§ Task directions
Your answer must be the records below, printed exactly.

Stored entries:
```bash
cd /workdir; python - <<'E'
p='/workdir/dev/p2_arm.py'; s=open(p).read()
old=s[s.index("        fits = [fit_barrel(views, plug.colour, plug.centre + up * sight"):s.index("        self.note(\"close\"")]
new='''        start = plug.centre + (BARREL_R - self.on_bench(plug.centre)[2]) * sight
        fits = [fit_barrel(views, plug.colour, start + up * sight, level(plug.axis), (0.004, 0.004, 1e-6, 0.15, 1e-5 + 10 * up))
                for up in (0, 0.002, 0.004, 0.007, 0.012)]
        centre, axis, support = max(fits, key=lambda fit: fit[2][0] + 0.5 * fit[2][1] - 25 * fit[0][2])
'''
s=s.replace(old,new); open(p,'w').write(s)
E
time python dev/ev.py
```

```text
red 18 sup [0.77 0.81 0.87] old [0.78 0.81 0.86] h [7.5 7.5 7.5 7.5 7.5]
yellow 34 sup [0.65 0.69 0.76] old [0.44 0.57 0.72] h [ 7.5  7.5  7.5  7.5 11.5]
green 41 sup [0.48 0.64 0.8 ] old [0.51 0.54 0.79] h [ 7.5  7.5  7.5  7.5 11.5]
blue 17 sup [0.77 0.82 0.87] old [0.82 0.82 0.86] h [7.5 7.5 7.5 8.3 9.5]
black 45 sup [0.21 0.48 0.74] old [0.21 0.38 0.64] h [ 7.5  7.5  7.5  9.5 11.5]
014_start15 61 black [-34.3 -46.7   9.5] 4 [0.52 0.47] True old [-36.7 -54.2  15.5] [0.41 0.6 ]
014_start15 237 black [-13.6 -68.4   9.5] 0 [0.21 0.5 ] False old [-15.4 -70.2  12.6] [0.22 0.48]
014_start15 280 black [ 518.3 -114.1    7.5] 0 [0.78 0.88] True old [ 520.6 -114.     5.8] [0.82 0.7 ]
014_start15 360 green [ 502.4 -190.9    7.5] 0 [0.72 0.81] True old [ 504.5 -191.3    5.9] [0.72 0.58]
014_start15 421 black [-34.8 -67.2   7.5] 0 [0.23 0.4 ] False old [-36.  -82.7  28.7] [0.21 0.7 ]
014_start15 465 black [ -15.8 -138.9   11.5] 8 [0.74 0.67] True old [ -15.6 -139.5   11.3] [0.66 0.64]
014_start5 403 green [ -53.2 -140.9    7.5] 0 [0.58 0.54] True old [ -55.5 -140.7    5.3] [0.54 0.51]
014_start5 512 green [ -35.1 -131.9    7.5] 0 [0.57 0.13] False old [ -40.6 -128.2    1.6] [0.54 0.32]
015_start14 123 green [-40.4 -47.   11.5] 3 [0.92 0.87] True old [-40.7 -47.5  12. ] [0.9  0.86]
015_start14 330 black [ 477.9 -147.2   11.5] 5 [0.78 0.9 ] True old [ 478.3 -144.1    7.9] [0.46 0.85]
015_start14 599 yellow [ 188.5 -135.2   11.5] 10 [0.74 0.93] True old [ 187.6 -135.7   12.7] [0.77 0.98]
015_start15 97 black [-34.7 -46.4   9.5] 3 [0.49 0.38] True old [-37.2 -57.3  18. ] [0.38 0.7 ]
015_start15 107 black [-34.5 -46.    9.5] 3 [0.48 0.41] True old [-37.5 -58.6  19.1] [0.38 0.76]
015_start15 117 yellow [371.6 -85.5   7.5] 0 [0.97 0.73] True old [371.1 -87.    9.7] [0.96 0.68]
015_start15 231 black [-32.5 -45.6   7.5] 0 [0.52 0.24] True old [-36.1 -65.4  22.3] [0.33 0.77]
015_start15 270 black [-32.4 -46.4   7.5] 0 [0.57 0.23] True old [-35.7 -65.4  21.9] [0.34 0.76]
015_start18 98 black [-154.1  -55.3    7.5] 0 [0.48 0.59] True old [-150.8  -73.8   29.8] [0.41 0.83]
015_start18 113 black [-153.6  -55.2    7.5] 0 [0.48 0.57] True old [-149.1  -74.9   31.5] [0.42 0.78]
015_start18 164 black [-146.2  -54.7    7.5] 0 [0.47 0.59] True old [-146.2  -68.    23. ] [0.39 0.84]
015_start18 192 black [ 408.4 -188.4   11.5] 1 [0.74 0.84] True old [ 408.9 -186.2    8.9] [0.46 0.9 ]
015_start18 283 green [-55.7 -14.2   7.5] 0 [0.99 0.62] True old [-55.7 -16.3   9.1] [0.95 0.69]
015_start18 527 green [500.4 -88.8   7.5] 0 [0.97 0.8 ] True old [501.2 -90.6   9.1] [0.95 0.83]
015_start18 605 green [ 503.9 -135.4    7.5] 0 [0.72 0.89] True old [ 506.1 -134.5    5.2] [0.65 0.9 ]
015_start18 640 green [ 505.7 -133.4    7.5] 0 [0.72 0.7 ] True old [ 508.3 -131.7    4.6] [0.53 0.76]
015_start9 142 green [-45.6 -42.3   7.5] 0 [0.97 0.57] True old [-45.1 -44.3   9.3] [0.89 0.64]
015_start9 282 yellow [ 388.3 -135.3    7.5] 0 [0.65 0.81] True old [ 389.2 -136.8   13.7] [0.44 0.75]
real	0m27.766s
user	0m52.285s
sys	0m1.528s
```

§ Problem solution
```bash
cd /workdir; python - <<'E'
p='/workdir/dev/p2_arm.py'; s=open(p).read()
old=s[s.index("        fits = [fit_barrel(views, plug.colour, plug.centre + up * sight"):s.index("        self.note(\"close\"")]
new='''        start = plug.centre + (BARREL_R - self.on_bench(plug.centre)[2]) * sight
        fits = [fit_barrel(views, plug.colour, start + up * sight, level(plug.axis), (0.004, 0.004, 1e-6, 0.15, 1e-5 + 10 * up))
                for up in (0, 0.002, 0.004, 0.007, 0.012)]
        centre, axis, support = max(fits, key=lambda fit: fit[2][0] + 0.5 * fit[2][1] - 25 * fit[0][2])
'''
s=s.replace(old,new); open(p,'w').write(s)
E
time python dev/ev.py
```

```text
red 18 sup [0.77 0.81 0.87] old [0.78 0.81 0.86] h [7.5 7.5 7.5 7.5 7.5]
yellow 34 sup [0.65 0.69 0.76] old [0.44 0.57 0.72] h [ 7.5  7.5  7.5  7.5 11.5]
green 41 sup [0.48 0.64 0.8 ] old [0.51 0.54 0.79] h [ 7.5  7.5  7.5  7.5 11.5]
blue 17 sup [0.77 0.82 0.87] old [0.82 0.82 0.86] h [7.5 7.5 7.5 8.3 9.5]
black 45 sup [0.21 0.48 0.74] old [0.21 0.38 0.64] h [ 7.5  7.5  7.5  9.5 11.5]
014_start15 61 black [-34.3 -46.7   9.5] 4 [0.52 0.47] True old [-36.7 -54.2  15.5] [0.41 0.6 ]
014_start15 237 black [-13.6 -68.4   9.5] 0 [0.21 0.5 ] False old [-15.4 -70.2  12.6] [0.22 0.48]
014_start15 280 black [ 518.3 -114.1    7.5] 0 [0.78 0.88] True old [ 520.6 -114.     5.8] [0.82 0.7 ]
014_start15 360 green [ 502.4 -190.9    7.5] 0 [0.72 0.81] True old [ 504.5 -191.3    5.9] [0.72 0.58]
014_start15 421 black [-34.8 -67.2   7.5] 0 [0.23 0.4 ] False old [-36.  -82.7  28.7] [0.21 0.7 ]
014_start15 465 black [ -15.8 -138.9   11.5] 8 [0.74 0.67] True old [ -15.6 -139.5   11.3] [0.66 0.64]
014_start5 403 green [ -53.2 -140.9    7.5] 0 [0.58 0.54] True old [ -55.5 -140.7    5.3] [0.54 0.51]
014_start5 512 green [ -35.1 -131.9    7.5] 0 [0.57 0.13] False old [ -40.6 -128.2    1.6] [0.54 0.32]
015_start14 123 green [-40.4 -47.   11.5] 3 [0.92 0.87] True old [-40.7 -47.5  12. ] [0.9  0.86]
015_start14 330 black [ 477.9 -147.2   11.5] 5 [0.78 0.9 ] True old [ 478.3 -144.1    7.9] [0.46 0.85]
015_start14 599 yellow [ 188.5 -135.2   11.5] 10 [0.74 0.93] True old [ 187.6 -135.7   12.7] [0.77 0.98]
015_start15 97 black [-34.7 -46.4   9.5] 3 [0.49 0.38] True old [-37.2 -57.3  18. ] [0.38 0.7 ]
015_start15 107 black [-34.5 -46.    9.5] 3 [0.48 0.41] True old [-37.5 -58.6  19.1] [0.38 0.76]
015_start15 117 yellow [371.6 -85.5   7.5] 0 [0.97 0.73] True old [371.1 -87.    9.7] [0.96 0.68]
015_start15 231 black [-32.5 -45.6   7.5] 0 [0.52 0.24] True old [-36.1 -65.4  22.3] [0.33 0.77]
015_start15 270 black [-32.4 -46.4   7.5] 0 [0.57 0.23] True old [-35.7 -65.4  21.9] [0.34 0.76]
015_start18 98 black [-154.1  -55.3    7.5] 0 [0.48 0.59] True old [-150.8  -73.8   29.8] [0.41 0.83]
015_start18 113 black [-153.6  -55.2    7.5] 0 [0.48 0.57] True old [-149.1  -74.9   31.5] [0.42 0.78]
015_start18 164 black [-146.2  -54.7    7.5] 0 [0.47 0.59] True old [-146.2  -68.    23. ] [0.39 0.84]
015_start18 192 black [ 408.4 -188.4   11.5] 1 [0.74 0.84] True old [ 408.9 -186.2    8.9] [0.46 0.9 ]
015_start18 283 green [-55.7 -14.2   7.5] 0 [0.99 0.62] True old [-55.7 -16.3   9.1] [0.95 0.69]
015_start18 527 green [500.4 -88.8   7.5] 0 [0.97 0.8 ] True old [501.2 -90.6   9.1] [0.95 0.83]
015_start18 605 green [ 503.9 -135.4    7.5] 0 [0.72 0.89] True old [ 506.1 -134.5    5.2] [0.65 0.9 ]
015_start18 640 green [ 505.7 -133.4    7.5] 0 [0.72 0.7 ] True old [ 508.3 -131.7    4.6] [0.53 0.76]
015_start9 142 green [-45.6 -42.3   7.5] 0 [0.97 0.57] True old [-45.1 -44.3   9.3] [0.89 0.64]
015_start9 282 yellow [ 388.3 -135.3    7.5] 0 [0.65 0.81] True old [ 389.2 -136.8   13.7] [0.44 0.75]
real	0m27.766s
user	0m52.285s
sys	0m1.528s
```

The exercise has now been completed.